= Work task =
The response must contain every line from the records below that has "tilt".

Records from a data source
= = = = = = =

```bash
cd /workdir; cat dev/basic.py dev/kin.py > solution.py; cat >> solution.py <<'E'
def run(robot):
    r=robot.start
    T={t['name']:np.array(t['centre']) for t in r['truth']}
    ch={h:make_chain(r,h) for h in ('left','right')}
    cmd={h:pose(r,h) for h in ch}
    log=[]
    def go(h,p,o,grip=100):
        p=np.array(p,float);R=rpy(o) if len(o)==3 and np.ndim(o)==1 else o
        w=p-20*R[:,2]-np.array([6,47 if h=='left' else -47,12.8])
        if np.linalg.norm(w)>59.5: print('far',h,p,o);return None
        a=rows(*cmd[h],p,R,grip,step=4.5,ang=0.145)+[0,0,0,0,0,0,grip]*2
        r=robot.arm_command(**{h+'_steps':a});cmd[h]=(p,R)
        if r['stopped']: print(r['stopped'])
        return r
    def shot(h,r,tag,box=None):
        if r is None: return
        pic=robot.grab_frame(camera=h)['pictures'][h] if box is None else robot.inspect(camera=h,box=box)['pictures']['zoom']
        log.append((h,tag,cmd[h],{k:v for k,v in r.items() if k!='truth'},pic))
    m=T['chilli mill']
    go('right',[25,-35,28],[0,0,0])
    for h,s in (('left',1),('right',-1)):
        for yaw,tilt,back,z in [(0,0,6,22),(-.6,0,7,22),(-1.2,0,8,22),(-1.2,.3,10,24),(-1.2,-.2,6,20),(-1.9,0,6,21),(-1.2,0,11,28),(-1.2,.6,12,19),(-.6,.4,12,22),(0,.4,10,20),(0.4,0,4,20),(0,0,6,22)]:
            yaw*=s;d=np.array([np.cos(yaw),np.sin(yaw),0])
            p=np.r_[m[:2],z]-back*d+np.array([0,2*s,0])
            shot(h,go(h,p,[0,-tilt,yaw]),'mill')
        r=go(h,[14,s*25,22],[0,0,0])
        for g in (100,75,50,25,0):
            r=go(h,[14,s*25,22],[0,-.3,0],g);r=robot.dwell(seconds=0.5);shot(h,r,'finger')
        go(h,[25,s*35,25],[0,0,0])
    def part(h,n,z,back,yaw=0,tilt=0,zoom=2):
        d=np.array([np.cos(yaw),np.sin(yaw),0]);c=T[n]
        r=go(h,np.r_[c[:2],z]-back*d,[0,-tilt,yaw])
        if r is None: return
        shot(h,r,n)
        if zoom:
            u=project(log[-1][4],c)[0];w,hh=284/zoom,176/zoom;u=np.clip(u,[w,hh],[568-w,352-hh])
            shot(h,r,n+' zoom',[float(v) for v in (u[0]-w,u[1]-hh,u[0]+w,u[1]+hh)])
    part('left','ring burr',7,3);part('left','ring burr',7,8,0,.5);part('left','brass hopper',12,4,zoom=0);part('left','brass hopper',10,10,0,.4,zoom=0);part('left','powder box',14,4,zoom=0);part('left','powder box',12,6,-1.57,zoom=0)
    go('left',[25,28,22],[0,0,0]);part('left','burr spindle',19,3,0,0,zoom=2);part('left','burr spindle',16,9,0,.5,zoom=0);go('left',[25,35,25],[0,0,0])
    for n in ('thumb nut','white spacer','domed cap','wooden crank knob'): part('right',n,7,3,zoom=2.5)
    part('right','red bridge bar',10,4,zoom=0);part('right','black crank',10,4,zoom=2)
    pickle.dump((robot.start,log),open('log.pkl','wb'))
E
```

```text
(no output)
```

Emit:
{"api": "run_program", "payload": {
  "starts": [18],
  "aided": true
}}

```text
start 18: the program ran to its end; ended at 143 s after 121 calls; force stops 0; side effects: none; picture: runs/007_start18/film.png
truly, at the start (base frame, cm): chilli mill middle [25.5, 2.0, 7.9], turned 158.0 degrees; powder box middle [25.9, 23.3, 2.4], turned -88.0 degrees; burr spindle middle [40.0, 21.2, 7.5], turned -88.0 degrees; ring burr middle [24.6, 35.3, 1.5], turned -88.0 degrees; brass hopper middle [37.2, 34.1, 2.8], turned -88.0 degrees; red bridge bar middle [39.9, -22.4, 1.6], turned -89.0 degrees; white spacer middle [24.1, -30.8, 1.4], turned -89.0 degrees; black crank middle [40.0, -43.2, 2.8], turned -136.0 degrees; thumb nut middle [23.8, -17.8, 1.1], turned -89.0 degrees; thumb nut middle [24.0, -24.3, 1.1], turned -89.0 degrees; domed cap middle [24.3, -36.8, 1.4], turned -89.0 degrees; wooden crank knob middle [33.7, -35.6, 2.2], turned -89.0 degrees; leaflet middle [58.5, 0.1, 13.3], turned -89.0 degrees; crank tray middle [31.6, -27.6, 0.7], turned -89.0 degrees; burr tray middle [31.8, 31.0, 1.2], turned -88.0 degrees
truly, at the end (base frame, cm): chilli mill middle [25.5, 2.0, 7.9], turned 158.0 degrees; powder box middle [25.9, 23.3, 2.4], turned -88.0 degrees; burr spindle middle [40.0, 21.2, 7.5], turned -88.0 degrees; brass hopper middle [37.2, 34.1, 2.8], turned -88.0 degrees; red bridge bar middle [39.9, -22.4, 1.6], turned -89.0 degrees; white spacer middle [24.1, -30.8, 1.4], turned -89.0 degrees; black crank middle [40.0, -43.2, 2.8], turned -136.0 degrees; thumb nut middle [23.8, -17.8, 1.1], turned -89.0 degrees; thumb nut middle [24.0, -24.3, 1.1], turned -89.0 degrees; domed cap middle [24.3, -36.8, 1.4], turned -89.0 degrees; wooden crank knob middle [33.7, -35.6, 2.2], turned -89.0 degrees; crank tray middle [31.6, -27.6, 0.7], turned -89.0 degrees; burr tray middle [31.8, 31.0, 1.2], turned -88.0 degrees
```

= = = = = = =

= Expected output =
        for yaw,tilt,back,z in [(0,0,6,22),(-.6,0,7,22),(-1.2,0,8,22),(-1.2,.3,10,24),(-1.2,-.2,6,20),(-1.9,0,6,21),(-1.2,0,11,28),(-1.2,.6,12,19),(-.6,.4,12,22),(0,.4,10,20),(0.4,0,4,20),(0,0,6,22)]:
            shot(h,go(h,p,[0,-tilt,yaw]),'mill')
    def part(h,n,z,back,yaw=0,tilt=0,zoom=2):
        r=go(h,np.r_[c[:2],z]-back*d,[0,-tilt,yaw])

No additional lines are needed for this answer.